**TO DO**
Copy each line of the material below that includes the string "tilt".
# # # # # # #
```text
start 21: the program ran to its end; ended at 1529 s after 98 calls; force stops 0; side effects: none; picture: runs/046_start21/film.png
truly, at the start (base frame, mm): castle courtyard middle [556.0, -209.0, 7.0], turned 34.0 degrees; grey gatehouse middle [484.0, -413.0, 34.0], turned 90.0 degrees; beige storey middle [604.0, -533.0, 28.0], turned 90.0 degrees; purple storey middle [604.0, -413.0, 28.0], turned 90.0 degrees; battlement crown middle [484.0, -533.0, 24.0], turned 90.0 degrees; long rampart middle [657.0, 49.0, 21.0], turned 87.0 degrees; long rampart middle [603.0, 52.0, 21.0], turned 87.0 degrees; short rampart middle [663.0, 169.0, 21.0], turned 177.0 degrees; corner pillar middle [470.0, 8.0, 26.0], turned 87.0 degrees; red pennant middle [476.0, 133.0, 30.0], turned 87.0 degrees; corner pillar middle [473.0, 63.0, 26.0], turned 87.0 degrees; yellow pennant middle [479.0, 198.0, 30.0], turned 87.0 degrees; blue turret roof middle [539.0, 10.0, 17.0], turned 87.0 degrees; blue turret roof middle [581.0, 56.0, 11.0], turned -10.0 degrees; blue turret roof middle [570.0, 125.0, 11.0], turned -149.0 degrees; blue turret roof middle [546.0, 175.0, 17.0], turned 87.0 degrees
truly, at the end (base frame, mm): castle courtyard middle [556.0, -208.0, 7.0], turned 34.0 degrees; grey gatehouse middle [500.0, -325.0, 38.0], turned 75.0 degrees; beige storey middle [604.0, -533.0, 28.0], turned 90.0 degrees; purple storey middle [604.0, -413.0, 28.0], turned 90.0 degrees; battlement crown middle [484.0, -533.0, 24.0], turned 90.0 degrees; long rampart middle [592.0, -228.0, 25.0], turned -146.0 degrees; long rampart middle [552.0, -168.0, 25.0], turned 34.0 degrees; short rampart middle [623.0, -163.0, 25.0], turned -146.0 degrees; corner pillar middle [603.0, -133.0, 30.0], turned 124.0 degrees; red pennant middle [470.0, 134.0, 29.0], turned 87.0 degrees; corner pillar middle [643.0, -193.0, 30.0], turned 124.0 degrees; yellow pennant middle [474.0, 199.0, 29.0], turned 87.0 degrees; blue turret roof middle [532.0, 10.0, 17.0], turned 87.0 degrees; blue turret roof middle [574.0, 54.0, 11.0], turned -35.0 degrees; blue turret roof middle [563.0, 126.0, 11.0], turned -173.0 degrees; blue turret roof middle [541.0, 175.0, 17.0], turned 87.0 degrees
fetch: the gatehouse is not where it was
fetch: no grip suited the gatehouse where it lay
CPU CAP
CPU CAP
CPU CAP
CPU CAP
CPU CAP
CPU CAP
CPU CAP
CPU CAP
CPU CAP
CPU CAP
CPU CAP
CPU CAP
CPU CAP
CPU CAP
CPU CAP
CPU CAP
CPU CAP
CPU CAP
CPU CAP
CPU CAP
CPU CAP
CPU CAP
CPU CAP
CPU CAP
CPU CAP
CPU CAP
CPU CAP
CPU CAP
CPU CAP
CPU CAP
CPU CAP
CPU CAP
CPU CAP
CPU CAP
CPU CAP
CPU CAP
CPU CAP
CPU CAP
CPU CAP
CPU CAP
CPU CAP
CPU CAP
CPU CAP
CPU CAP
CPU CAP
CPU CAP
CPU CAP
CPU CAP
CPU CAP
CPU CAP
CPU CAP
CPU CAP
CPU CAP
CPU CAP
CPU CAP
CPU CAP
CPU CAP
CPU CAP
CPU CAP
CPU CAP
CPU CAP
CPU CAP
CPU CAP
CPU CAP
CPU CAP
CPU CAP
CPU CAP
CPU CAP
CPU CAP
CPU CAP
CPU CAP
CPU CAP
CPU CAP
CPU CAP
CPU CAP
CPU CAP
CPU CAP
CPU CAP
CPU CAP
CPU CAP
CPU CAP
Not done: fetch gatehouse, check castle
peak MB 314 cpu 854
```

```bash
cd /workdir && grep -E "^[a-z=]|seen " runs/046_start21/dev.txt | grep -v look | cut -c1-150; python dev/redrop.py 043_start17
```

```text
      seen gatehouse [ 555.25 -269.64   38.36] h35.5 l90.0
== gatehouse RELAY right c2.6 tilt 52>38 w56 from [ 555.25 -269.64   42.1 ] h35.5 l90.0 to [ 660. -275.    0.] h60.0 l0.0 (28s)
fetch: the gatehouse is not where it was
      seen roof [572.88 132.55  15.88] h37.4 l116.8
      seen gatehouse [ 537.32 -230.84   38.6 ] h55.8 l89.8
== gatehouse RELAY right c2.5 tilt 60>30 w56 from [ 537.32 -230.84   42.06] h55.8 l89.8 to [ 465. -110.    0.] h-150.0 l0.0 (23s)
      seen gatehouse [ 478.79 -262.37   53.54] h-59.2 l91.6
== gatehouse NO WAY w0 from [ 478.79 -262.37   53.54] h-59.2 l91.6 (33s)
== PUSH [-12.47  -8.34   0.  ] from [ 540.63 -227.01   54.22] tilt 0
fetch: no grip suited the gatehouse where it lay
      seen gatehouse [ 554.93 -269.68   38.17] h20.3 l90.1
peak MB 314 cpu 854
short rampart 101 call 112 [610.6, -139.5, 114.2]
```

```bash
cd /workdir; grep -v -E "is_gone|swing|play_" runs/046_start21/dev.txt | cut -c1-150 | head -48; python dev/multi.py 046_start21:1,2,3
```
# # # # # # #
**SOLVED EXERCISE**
== gatehouse RELAY right c2.6 tilt 52>38 w56 from [ 555.25 -269.64   42.1 ] h35.5 l90.0 to [ 660. -275.    0.] h60.0 l0.0 (28s)
== gatehouse RELAY right c2.5 tilt 60>30 w56 from [ 537.32 -230.84   42.06] h55.8 l89.8 to [ 465. -110.    0.] h-150.0 l0.0 (23s)
== PUSH [-12.47  -8.34   0.  ] from [ 540.63 -227.01   54.22] tilt 0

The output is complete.